Noch einmal leben, bitte.

 

Saskia wurde meine Klientin, als sie eigentlich schon aufgegeben hatte. Sie kam auf Empfehlung eines Freundes und klammerte sich ängstlich an ein Leben, das immer kleiner wurde. Ich durfte ihr den Mut geben, mehr zu wollen.

Noch einmal leben, bitte.

Manchmal bedeutet „den Krebs bewältigen“ nicht, den Krebs zu besiegen. Und manchmal brauchen wir die mentale Stärke, die mein Coaching vermittelt, nicht nur für die Chemotherapie, sondern auch, um die Kontrolle über unser Schicksal zurückzufordern. Genau das hat Saskia getan. Und dies ist ihre Geschichte.

Das erste Treffen

Es ist ein kalter Februarmorgen, als Saskia das erste Mal vor meiner Tür steht.
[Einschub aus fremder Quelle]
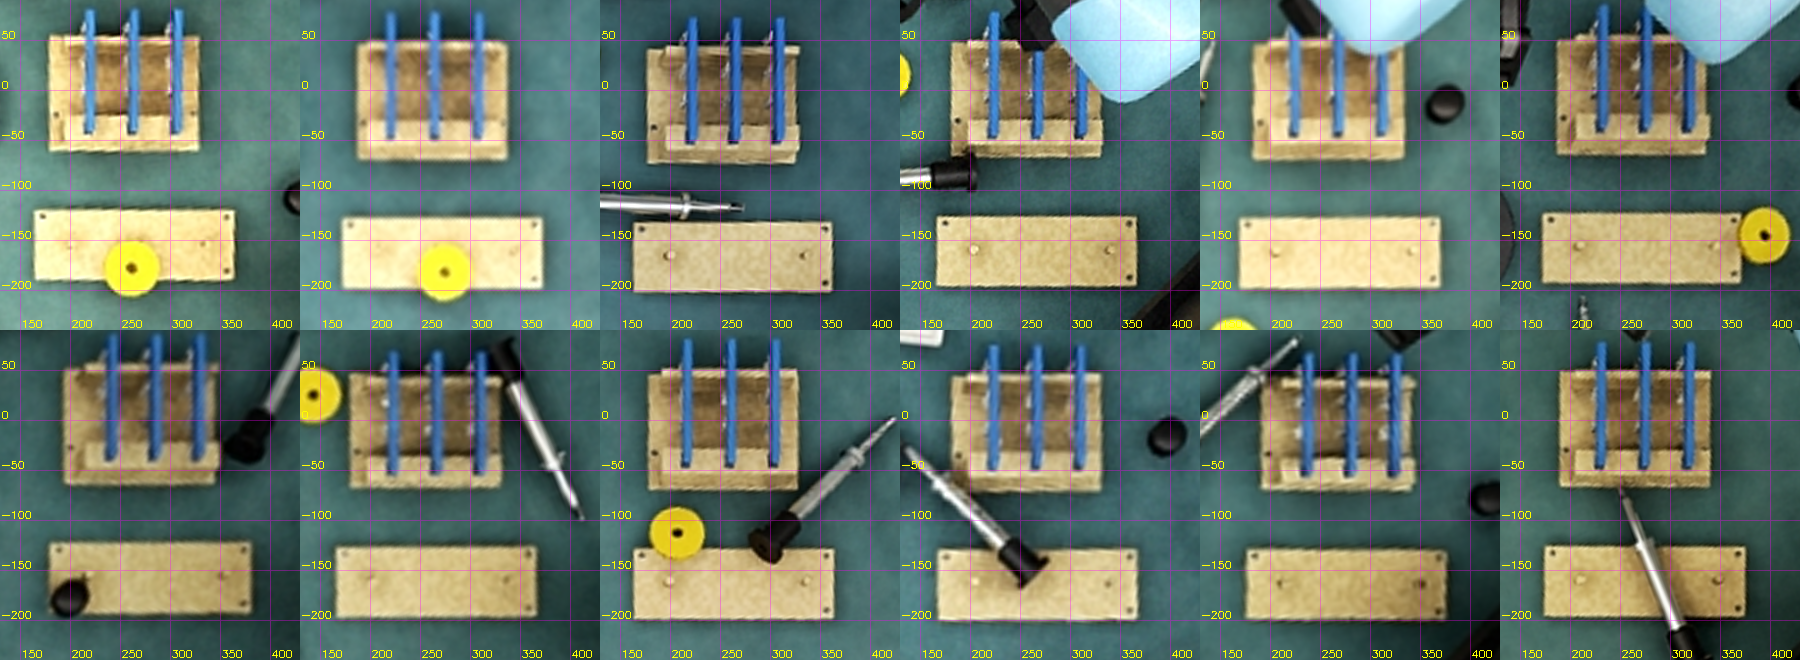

Ein Freund hat ihr empfohlen, mit mir Kontakt aufzunehmen, sagt sie, und hält sich am Türrahmen fest. Wir gehen in den Behandlungsraum. Sie bewegt sich langsam, vorsichtig. Und sie erzählt von ihrer düsteren Prognose. Die Ärzte geben ihr nicht mehr lange, und sie macht sich Sorgen um ihren Mann und ihre Zwillingssöhne. Wie werden die drei es verkraften, wenn sie nicht mehr da ist?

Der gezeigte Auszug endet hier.